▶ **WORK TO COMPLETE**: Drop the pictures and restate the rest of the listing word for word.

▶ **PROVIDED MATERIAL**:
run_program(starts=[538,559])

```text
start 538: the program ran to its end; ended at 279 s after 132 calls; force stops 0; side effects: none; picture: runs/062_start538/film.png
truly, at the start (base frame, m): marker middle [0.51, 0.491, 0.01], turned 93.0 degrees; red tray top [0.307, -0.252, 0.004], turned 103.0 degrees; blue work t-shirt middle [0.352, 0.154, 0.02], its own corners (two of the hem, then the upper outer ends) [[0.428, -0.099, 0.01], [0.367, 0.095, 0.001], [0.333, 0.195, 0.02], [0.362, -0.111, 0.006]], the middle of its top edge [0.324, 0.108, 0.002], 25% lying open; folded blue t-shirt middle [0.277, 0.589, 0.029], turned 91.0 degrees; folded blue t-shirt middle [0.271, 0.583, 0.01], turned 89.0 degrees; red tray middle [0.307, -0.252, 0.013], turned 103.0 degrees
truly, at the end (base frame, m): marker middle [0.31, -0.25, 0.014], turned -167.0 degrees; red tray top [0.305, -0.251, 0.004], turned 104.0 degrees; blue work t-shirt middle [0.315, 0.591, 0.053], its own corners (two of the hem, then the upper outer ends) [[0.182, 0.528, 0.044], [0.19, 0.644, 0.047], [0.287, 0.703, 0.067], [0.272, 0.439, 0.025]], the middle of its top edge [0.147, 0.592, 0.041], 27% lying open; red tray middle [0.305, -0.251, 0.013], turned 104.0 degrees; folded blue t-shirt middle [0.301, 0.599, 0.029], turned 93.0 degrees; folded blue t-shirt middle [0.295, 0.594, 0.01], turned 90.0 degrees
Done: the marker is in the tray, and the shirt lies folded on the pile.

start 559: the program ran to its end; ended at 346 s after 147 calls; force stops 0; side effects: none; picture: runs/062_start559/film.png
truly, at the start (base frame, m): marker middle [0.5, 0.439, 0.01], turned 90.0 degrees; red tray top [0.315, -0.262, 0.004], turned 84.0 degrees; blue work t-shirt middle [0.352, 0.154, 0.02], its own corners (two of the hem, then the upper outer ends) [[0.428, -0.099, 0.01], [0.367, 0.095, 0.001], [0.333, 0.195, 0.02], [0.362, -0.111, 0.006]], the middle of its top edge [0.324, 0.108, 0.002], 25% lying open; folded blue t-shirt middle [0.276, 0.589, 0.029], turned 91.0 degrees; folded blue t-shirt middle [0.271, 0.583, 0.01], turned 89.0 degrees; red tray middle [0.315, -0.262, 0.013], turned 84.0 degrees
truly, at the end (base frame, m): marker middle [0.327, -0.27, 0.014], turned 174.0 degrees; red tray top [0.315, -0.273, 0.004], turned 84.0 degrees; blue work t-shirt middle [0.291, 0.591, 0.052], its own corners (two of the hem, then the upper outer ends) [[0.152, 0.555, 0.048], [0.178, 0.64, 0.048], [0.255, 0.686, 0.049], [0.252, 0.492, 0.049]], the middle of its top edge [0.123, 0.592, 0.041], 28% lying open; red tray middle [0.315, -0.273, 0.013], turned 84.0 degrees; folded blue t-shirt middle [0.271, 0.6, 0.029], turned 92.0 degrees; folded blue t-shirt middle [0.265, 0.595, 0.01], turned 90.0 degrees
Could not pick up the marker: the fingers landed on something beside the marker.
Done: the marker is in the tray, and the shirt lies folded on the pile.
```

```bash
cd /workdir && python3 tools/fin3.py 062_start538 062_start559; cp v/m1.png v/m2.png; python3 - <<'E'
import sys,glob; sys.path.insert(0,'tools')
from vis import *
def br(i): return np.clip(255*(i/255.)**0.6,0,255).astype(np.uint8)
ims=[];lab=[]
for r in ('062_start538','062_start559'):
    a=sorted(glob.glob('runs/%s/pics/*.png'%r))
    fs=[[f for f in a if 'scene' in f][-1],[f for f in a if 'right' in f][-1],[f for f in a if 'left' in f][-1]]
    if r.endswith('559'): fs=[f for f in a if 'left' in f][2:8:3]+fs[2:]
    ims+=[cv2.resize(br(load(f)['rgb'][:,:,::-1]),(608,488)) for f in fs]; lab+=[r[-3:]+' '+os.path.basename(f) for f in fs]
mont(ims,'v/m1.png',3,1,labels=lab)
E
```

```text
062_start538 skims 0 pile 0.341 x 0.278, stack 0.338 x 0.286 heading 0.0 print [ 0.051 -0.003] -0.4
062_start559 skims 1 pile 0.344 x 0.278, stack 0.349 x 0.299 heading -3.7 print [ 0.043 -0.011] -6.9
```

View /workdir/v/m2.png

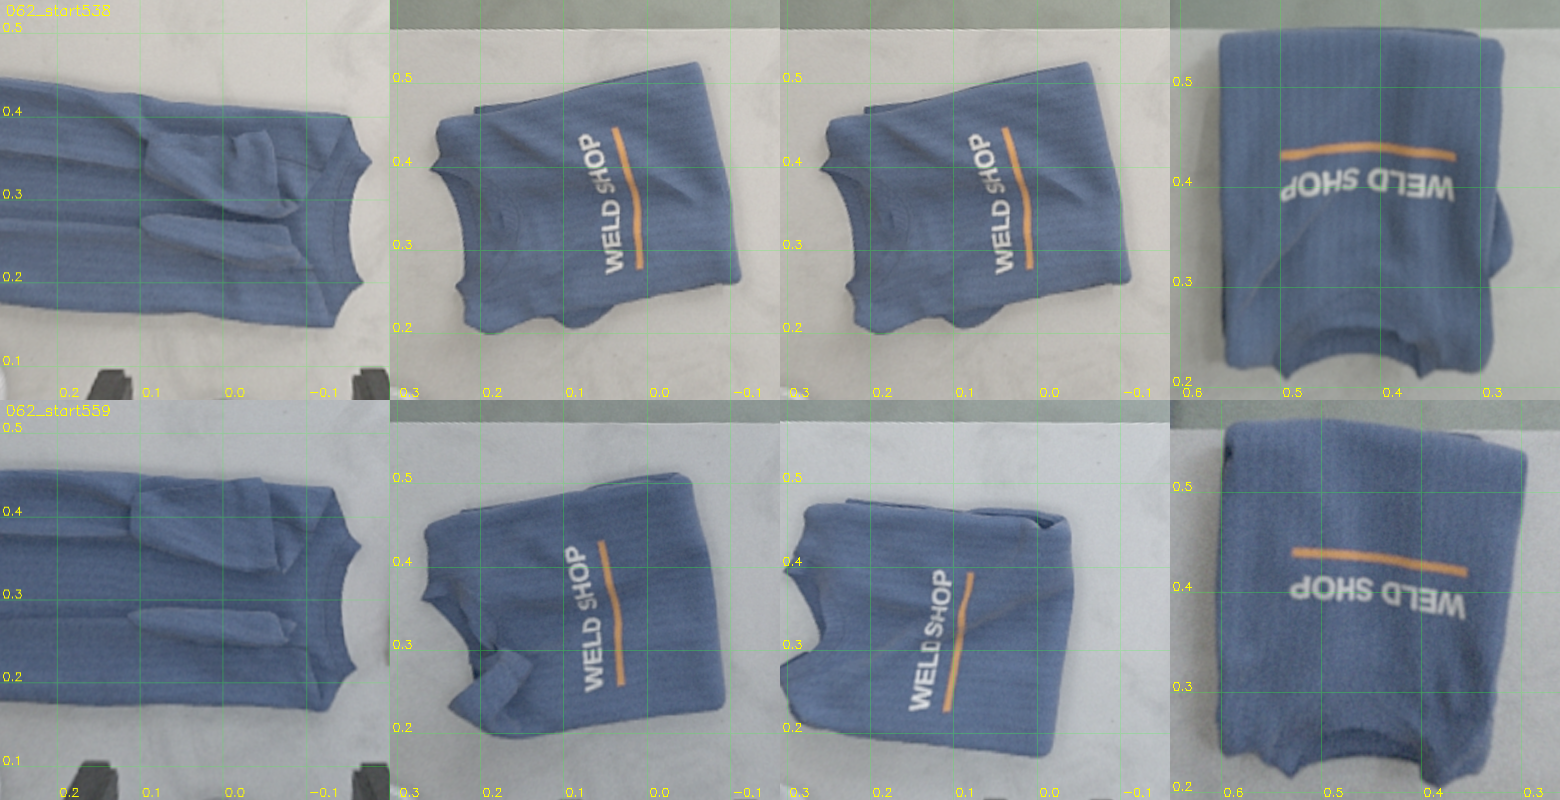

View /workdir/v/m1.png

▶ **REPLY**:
run_program(starts=[538,559])

```text
start 538: the program ran to its end; ended at 279 s after 132 calls; force stops 0; side effects: none; picture: runs/062_start538/film.png
truly, at the start (base frame, m): marker middle [0.51, 0.491, 0.01], turned 93.0 degrees; red tray top [0.307, -0.252, 0.004], turned 103.0 degrees; blue work t-shirt middle [0.352, 0.154, 0.02], its own corners (two of the hem, then the upper outer ends) [[0.428, -0.099, 0.01], [0.367, 0.095, 0.001], [0.333, 0.195, 0.02], [0.362, -0.111, 0.006]], the middle of its top edge [0.324, 0.108, 0.002], 25% lying open; folded blue t-shirt middle [0.277, 0.589, 0.029], turned 91.0 degrees; folded blue t-shirt middle [0.271, 0.583, 0.01], turned 89.0 degrees; red tray middle [0.307, -0.252, 0.013], turned 103.0 degrees
truly, at the end (base frame, m): marker middle [0.31, -0.25, 0.014], turned -167.0 degrees; red tray top [0.305, -0.251, 0.004], turned 104.0 degrees; blue work t-shirt middle [0.315, 0.591, 0.053], its own corners (two of the hem, then the upper outer ends) [[0.182, 0.528, 0.044], [0.19, 0.644, 0.047], [0.287, 0.703, 0.067], [0.272, 0.439, 0.025]], the middle of its top edge [0.147, 0.592, 0.041], 27% lying open; red tray middle [0.305, -0.251, 0.013], turned 104.0 degrees; folded blue t-shirt middle [0.301, 0.599, 0.029], turned 93.0 degrees; folded blue t-shirt middle [0.295, 0.594, 0.01], turned 90.0 degrees
Done: the marker is in the tray, and the shirt lies folded on the pile.

start 559: the program ran to its end; ended at 346 s after 147 calls; force stops 0; side effects: none; picture: runs/062_start559/film.png
truly, at the start (base frame, m): marker middle [0.5, 0.439, 0.01], turned 90.0 degrees; red tray top [0.315, -0.262, 0.004], turned 84.0 degrees; blue work t-shirt middle [0.352, 0.154, 0.02], its own corners (two of the hem, then the upper outer ends) [[0.428, -0.099, 0.01], [0.367, 0.095, 0.001], [0.333, 0.195, 0.02], [0.362, -0.111, 0.006]], the middle of its top edge [0.324, 0.108, 0.002], 25% lying open; folded blue t-shirt middle [0.276, 0.589, 0.029], turned 91.0 degrees; folded blue t-shirt middle [0.271, 0.583, 0.01], turned 89.0 degrees; red tray middle [0.315, -0.262, 0.013], turned 84.0 degrees
truly, at the end (base frame, m): marker middle [0.327, -0.27, 0.014], turned 174.0 degrees; red tray top [0.315, -0.273, 0.004], turned 84.0 degrees; blue work t-shirt middle [0.291, 0.591, 0.052], its own corners (two of the hem, then the upper outer ends) [[0.152, 0.555, 0.048], [0.178, 0.64, 0.048], [0.255, 0.686, 0.049], [0.252, 0.492, 0.049]], the middle of its top edge [0.123, 0.592, 0.041], 28% lying open; red tray middle [0.315, -0.273, 0.013], turned 84.0 degrees; folded blue t-shirt middle [0.271, 0.6, 0.029], turned 92.0 degrees; folded blue t-shirt middle [0.265, 0.595, 0.01], turned 90.0 degrees
Could not pick up the marker: the fingers landed on something beside the marker.
Done: the marker is in the tray, and the shirt lies folded on the pile.
```

```bash
cd /workdir && python3 tools/fin3.py 062_start538 062_start559; cp v/m1.png v/m2.png; python3 - <<'E'
import sys,glob; sys.path.insert(0,'tools')
from vis import *
def br(i): return np.clip(255*(i/255.)**0.6,0,255).astype(np.uint8)
ims=[];lab=[]
for r in ('062_start538','062_start559'):
    a=sorted(glob.glob('runs/%s/pics/*.png'%r))
    fs=[[f for f in a if 'scene' in f][-1],[f for f in a if 'right' in f][-1],[f for f in a if 'left' in f][-1]]
    if r.endswith('559'): fs=[f for f in a if 'left' in f][2:8:3]+fs[2:]
    ims+=[cv2.resize(br(load(f)['rgb'][:,:,::-1]),(608,488)) for f in fs]; lab+=[r[-3:]+' '+os.path.basename(f) for f in fs]
mont(ims,'v/m1.png',3,1,labels=lab)
E
```

```text
062_start538 skims 0 pile 0.341 x 0.278, stack 0.338 x 0.286 heading 0.0 print [ 0.051 -0.003] -0.4
062_start559 skims 1 pile 0.344 x 0.278, stack 0.349 x 0.299 heading -3.7 print [ 0.043 -0.011] -6.9
```

View /workdir/v/m2.png


View /workdir/v/m1.png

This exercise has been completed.